Capturing Life
That was the first time I was wearing a suit. It was my class 12th farewell and the idea was to imitate the elderly; ladies in saris and gentlemen in suit. I carried a mustache at that time and hello……how thin I was. I was invariably smiling in all the pictures and looking at that I can tell that I was not very comfortable.
So in the fits of cleaning my house, I rediscovered a bag full of pictures; pictures that captured life, pictures that captured past. Each one of them extrapolated an event and started telling a story. The time frame was not continuous and stories started coming randomly; just with a turn of a page.
And suddenly I was a girl. I was three years old and my mother had made me wear a frock. My father was helping her and the camera captured all three of us. It was festive day as Bhagwat uncle had come to our home with his new camera. So all of us got clicked myriad times; in different poses and in different dress; and that day continues to live on as representative of that age.

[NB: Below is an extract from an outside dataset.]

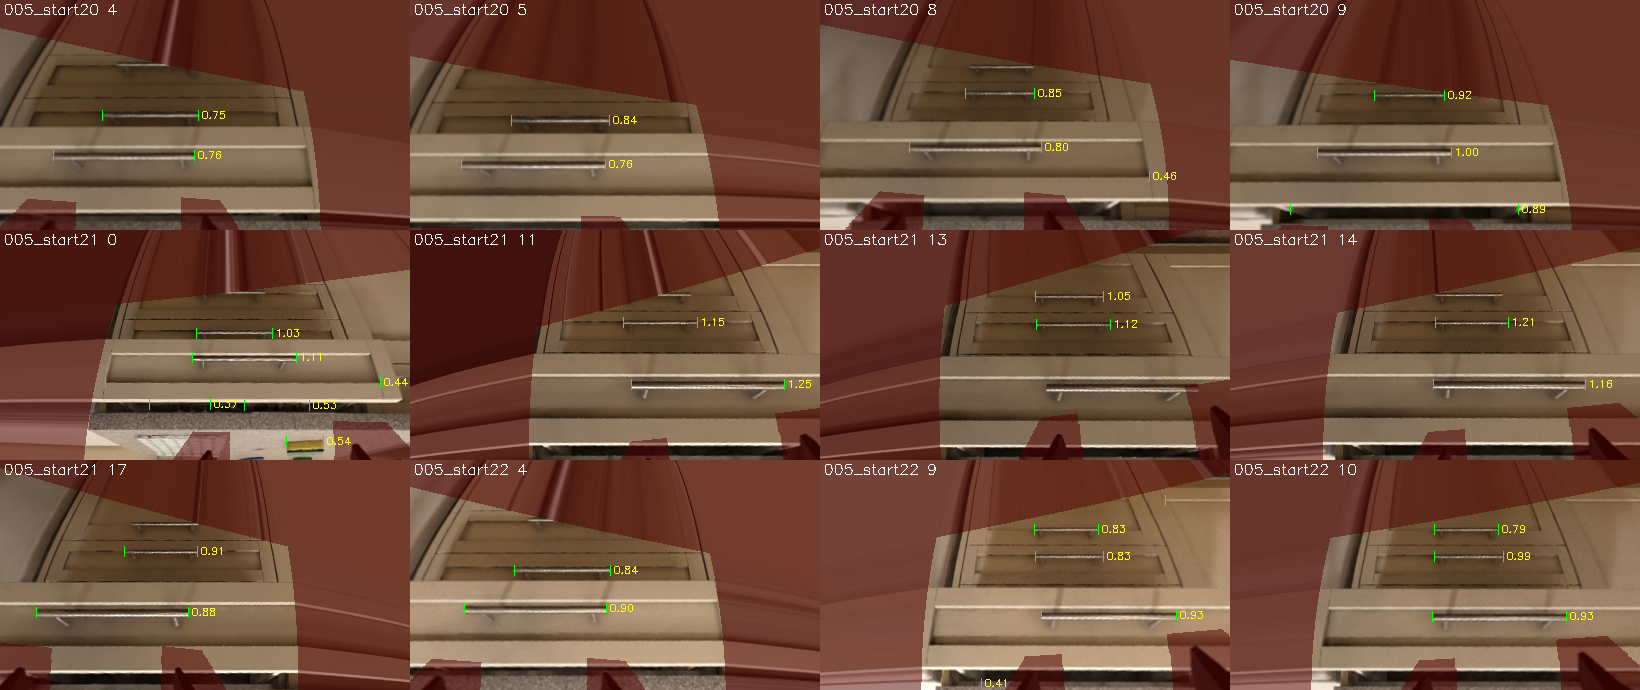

I had always liked her. She looked gorgeous in her cream sari and was the first woman I had a crush upon. And there she was; looking gorgeous as ever; sitting at the center of fifty of us; Class of UKG Section B. For me she never grew old and that snap took her from this world and pasted her that picture forever; at least for me.
The picture was clicked for finding her a perfect groom. She was Bhatnagar uncle’s daughter and had entered marriageable age. She was wearing a sari and the photographer made her cheeks look extra pink. Her eyes were expressionless, and after six years when she committed suicide those eyes kept haunting me for days. We never knew why she did that but that marriageable girl with extra pink cheeks is still alive in that album.
I was sitting on a boat, and I tried to look smart. I was not smiling and neither was I serious; and I had tilted my head slightly tilted towards the left. It was our trip to Varanasi and at least a score of us had gone there. Whenever any relative came to visit us in our suburb, we dutifully took them to some of the places around and such excursions were my window to the world. I in fact jumped from that window and eventually saw the world, but the joy never matched the one of that boat ride.
And then there was a generation leap. I was not even born and my parents were getting married. My father wore bell bottom pants and my mother had a big stylish bun on her head. I wonder why people of that generation comment on our fashion sense. My father had mischievous eyes and I always found it hard to believe that even my parents could have been so young.
Sometimes I wonder if I could go back in time carrying those albums, and then tell everybody what future has in store for them. I could have told my gardener that a storm would destroy his flowers that season; I could have asked that girl to be positive towards life.
But then I realize that I am mortal and put these questions to rest.